So okay--we just did a "deep" story; now let's take on a shallow one. I know I've done this before, but I think I can profitably do it again, especially since this may well have the most strongly-pronounced postmodern elements of any Barks work I know (which is most of them)--and not really in a good way. Not that there aren't a handful of things to like here, but "Lost Beneath the Sea" is far from an all-time classic. Let's jump right in.


JEEZ! This is the FIRST PANEL, and already we're about as postmodern as it's possible to GET. Seriously--this is sort of stunning. Was Jean Baudrillard a Barks fan? If not, he shoulda been. Just to spell this concept out if you haven't been paying attention: postmodernity entails empty signifiers. So you have Mount Everest or the Taj Mahal or Hong Kong (I kinda think the inhabitants would object to being carted off to Duckburg, but what the hey), but you rip them out of their context to make them into tourist attractions, and you've rendered them completely flat: they aren't referring back to anything except in an incomplete, fragmentary way. So, there's that.
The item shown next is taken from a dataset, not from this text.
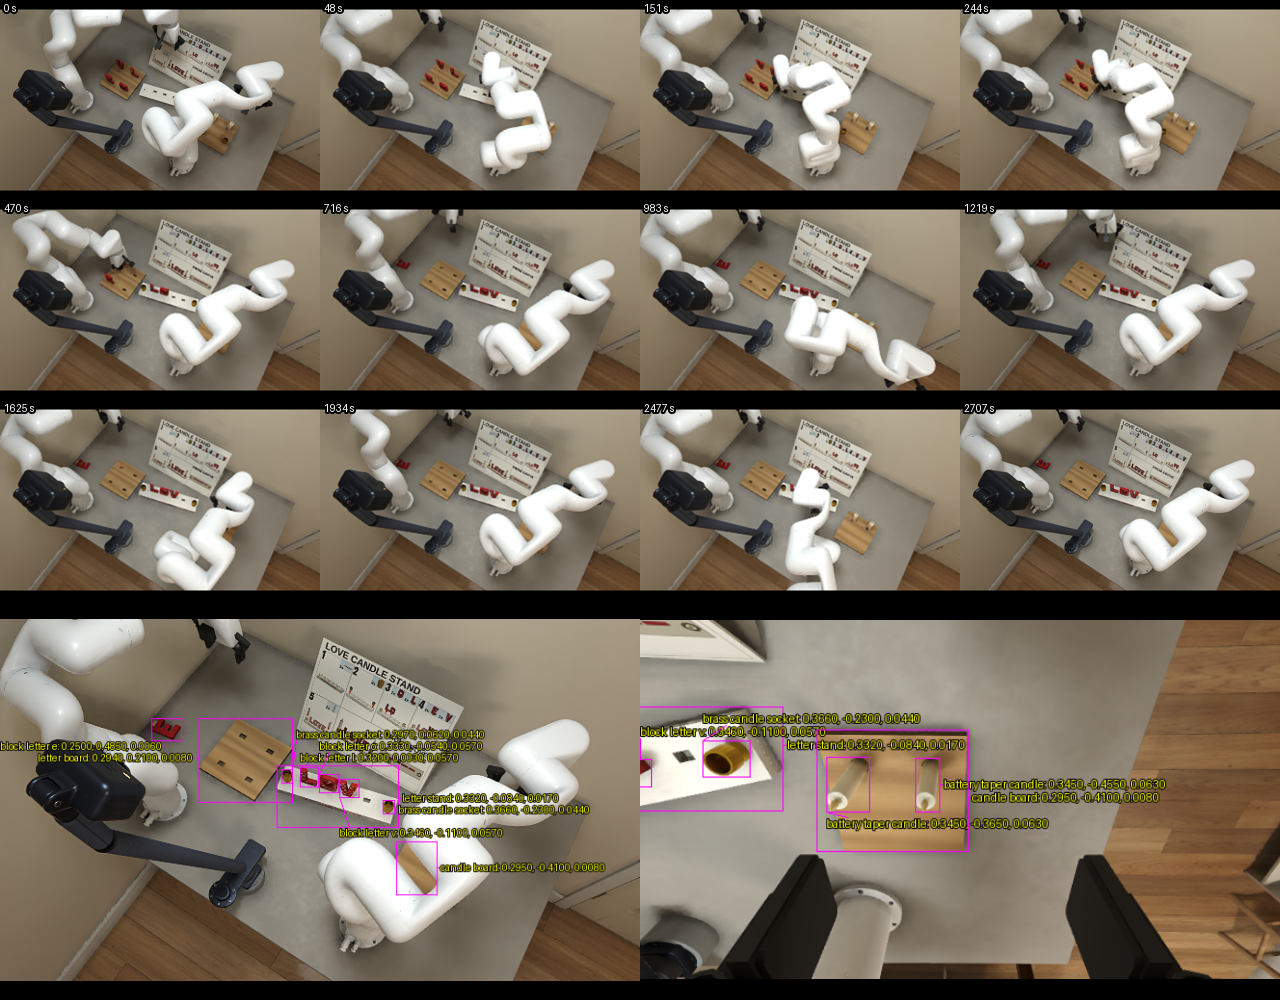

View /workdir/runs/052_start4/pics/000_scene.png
Man...now we come to this. As I'm sure we all know, Scrooge's Number One Dime was not meant to be a magical good-luck charm. Magica may think it is, but that's just because of her low wisdom score (and to psychologize for a moment, I kind of think that deep down, even she has some inkling of an idea that she's wrong--which, obviously, she can't let herself acknowledge). Barks was smart enough to know that that was just a bad idea. But, as he would ruefully acknowledge later, he slipped up occasionally, never more so than here.

We'd better acknowledge that this is hardly the first time that Scrooge's fortune was attributed to luck: in the early story "The Magic Hourglass," it is said to be dependent on the title artifact (for which reason the story is generally considered non-canonical). In "Riches, Riches Everywhere," he's just so goddamn lucky at mining that he can dig ANYWHERE, and he will automatically find treasure. And I've already written about The Golden Nugget Boat.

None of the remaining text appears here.